ByRyan Gavalier, writer at Creators.co
Bruce Lee in his shining performance
Bruce Lee in his shining performance

In the past few months, I have started to become a fan of Kung-Fu films. Of all the ones I have seen so far, this 1973 classic is definitely my favorite. "Enter the Dragon" didn't have to be a good movie. The world had already fallen in love with Bruce Lee, and just the mere image of him fighting was enough to make a crowd-pleaser. Regardless of this, directors Robert Clouse and Bruce Lee, writer Michael Allin, and producers Fred Weintraub and Paul Heller went above and beyond, and they made of one the finest masterpieces of the 1970's. With a great plot, Grade-A fighting, a cast full of talent, and cinematography to die for, this final hurrah for Lee was a triumph.

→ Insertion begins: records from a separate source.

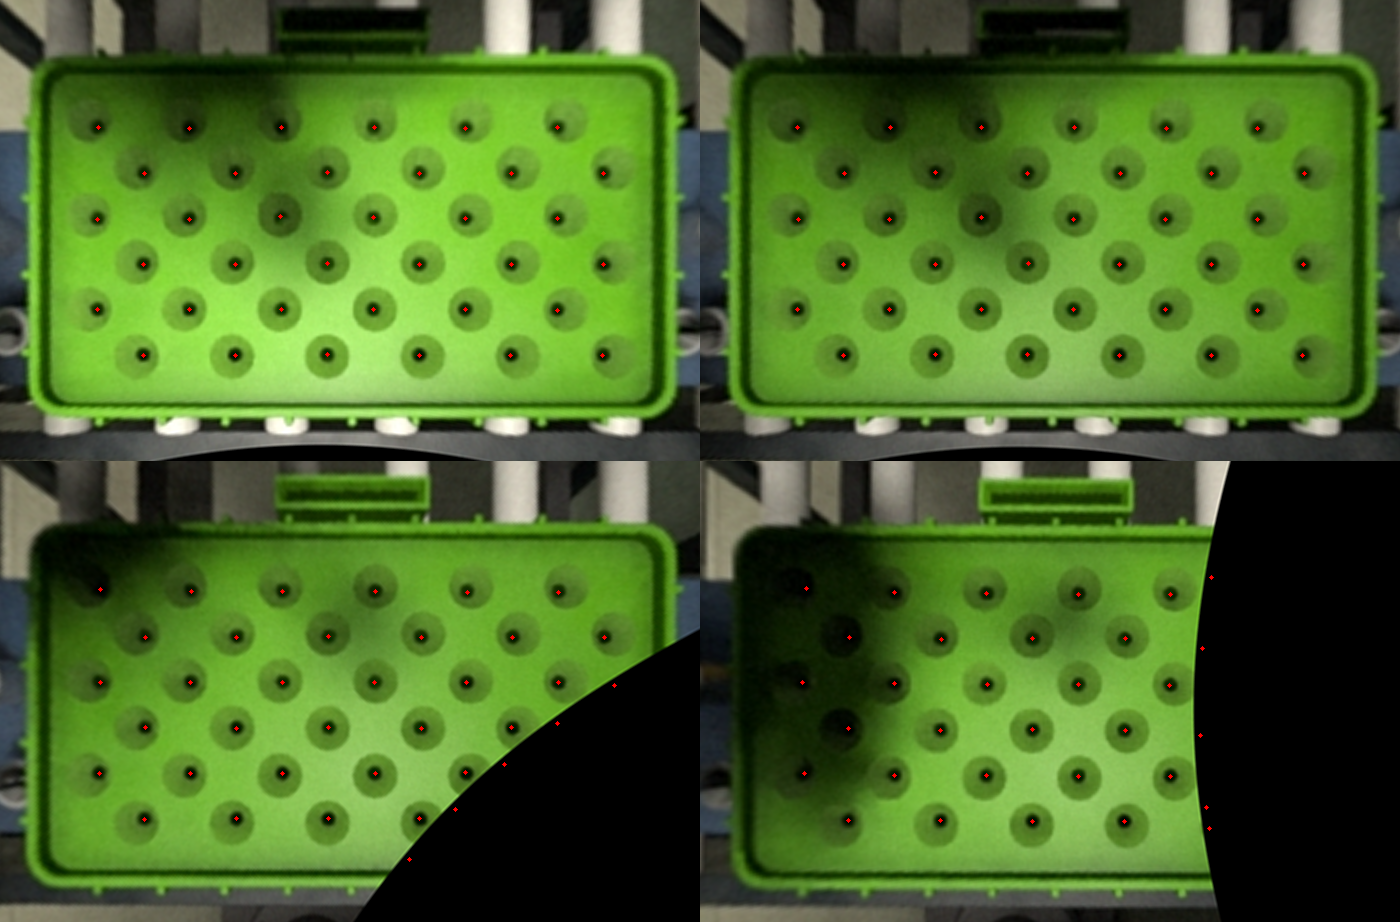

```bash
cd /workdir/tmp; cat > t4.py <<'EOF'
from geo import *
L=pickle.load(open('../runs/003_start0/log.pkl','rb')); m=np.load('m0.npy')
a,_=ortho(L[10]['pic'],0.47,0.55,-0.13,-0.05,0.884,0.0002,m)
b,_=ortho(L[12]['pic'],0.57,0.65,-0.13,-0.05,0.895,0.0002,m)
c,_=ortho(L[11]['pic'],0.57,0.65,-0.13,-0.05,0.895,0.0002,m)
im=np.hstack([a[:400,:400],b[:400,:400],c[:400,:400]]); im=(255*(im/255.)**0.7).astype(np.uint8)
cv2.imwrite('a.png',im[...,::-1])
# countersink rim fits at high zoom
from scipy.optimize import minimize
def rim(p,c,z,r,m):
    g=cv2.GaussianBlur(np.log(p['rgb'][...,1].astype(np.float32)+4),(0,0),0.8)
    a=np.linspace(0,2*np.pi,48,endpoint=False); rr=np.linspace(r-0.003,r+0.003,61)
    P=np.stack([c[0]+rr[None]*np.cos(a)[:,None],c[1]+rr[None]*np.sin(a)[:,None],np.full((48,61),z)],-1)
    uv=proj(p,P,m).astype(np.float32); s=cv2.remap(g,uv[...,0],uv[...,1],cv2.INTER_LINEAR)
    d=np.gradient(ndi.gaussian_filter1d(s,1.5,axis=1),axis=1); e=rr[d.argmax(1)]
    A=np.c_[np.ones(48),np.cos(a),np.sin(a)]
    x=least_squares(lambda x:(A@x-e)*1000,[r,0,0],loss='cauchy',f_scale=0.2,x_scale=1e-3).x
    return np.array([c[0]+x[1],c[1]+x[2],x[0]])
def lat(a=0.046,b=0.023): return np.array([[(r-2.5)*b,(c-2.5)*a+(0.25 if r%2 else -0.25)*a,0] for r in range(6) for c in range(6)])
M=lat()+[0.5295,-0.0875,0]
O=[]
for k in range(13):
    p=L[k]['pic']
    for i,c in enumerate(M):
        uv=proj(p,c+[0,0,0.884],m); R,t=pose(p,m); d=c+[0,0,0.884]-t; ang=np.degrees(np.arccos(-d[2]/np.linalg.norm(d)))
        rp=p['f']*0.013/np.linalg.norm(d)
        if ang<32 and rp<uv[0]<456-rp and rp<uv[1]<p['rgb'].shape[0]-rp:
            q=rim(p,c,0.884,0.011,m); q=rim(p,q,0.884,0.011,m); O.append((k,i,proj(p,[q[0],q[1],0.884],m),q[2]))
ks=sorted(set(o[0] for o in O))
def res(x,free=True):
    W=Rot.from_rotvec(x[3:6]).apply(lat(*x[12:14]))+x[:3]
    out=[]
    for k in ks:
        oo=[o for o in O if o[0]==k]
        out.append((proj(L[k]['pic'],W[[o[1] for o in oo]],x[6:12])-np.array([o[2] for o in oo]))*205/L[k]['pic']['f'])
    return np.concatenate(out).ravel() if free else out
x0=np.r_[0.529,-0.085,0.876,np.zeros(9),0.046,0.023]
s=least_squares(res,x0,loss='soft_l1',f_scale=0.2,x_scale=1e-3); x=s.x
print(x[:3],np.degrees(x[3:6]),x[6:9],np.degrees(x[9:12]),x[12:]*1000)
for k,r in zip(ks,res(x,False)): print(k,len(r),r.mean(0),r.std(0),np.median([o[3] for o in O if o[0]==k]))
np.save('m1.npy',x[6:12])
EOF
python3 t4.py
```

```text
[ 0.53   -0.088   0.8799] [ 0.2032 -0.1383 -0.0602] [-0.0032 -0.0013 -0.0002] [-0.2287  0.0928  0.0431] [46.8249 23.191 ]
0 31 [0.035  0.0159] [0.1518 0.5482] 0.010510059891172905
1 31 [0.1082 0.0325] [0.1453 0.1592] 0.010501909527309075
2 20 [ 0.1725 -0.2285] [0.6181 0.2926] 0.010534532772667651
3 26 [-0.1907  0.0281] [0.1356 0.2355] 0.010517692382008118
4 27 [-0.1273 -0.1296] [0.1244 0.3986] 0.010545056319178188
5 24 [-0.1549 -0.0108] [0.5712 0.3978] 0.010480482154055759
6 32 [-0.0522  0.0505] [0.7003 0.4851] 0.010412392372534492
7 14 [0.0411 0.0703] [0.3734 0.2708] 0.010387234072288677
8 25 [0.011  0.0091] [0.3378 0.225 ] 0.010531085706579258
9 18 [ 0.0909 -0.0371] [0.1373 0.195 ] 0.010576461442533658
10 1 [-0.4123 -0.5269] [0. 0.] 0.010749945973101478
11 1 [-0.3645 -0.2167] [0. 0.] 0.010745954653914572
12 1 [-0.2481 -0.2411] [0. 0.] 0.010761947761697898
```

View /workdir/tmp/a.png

The story begins with Lee fighting in a tournament. As expected, he is the most talented fighter in the area, and he wins with no problem. He is then summoned to go to a tournament on an island owned by a man named Han. Rather than just fight, he is needed to investigate, because Han is under suspicion of running drug rings and prostitution. When he gets there, he becomes acquainted with two other fighters named Roper and Williams, and this seemingly innocent tournament becomes a fight for their lives.

A perfect image to depict the fighting in this film.
A perfect image to depict the fighting in this film.

The first thing that really blew me away about this film was the fighting. The choreography was so authentic, and it was brutal beyond belief. These spars were not just your normal match, and they could sometimes become fights to the death. There is broken necks, jump-kicks to the face, and just about everything you could think of. It also really helped that both Bruce Lee and Jim Kelly were very experienced in the field to begin with. John Saxon was the newcomer, but he was also very impressive with his moves.

Jim Kelly in his debut role of Williams
Jim Kelly in his debut role of Williams

The acting in the movie was above and beyond, with very convincing performances by the four leads. Bruce Lee(being talented at everything he did) was so passionate in his role, and it was easy to forget that this wasn't his real life. He really took the "James Bond" persona in this character, because there was such a suave way about him, and all he needed to do was give that iconic smirk to show that he was a star. John Saxon was also very good in his role of Roper. A veteran actor, he had the basics down pat, and he made me laugh with his sarcastic sense of humor. He also had a great way of portraying a certain pain in his character, which was a good indicator of Roper's reckless ways. Jim Kelly took his first acting role in this film, and he did a great job. He brought so much attitude and swag to his character, and he also made me laugh a lot. Finally, Shih Kien was perfectly evil as the main antagonist Han. Even though the viewer doesn't hear his voice(Keye Luke dubbed his dialogue in the English version), Kien used great body language to get across his emotions. Just by looking in his eyes, there is a huge amount of darkness that just pours out, and it was just amazing.

The cinematography of this film was top notch, as it used techniques like slow-motion and close-ups in the greatest way possible. Some of the best examples of this were the midair jumps, because the slow-motion just added to the suspense greatly. The filming also gave such a gorgeous look to the film as a whole, and it was a big factor in its greatness.

A classic shot of the iconic ending.
A classic shot of the iconic ending.

The ending of the film was also amazing, as it featured one of the most climatic fights scenes ever. Every moment of it had me on the edge of my seat, as I didn't know what the result would be. In my opinion, this is the best way to end a movie, because the surprise makes it so much more memorable.

Enter the Dragon was the last film of Lee's career, and it was the perfect tribute.
Enter the Dragon was the last film of Lee's career, and it was the perfect tribute.

"Enter the Dragon" is truly a treasure of contemporary cinema. It is truly the best possible commemoration of Lee(who passed away soon after). Whether you are a martial arts fan or not, this is a movie to have on your list, because it is a pure piece of art.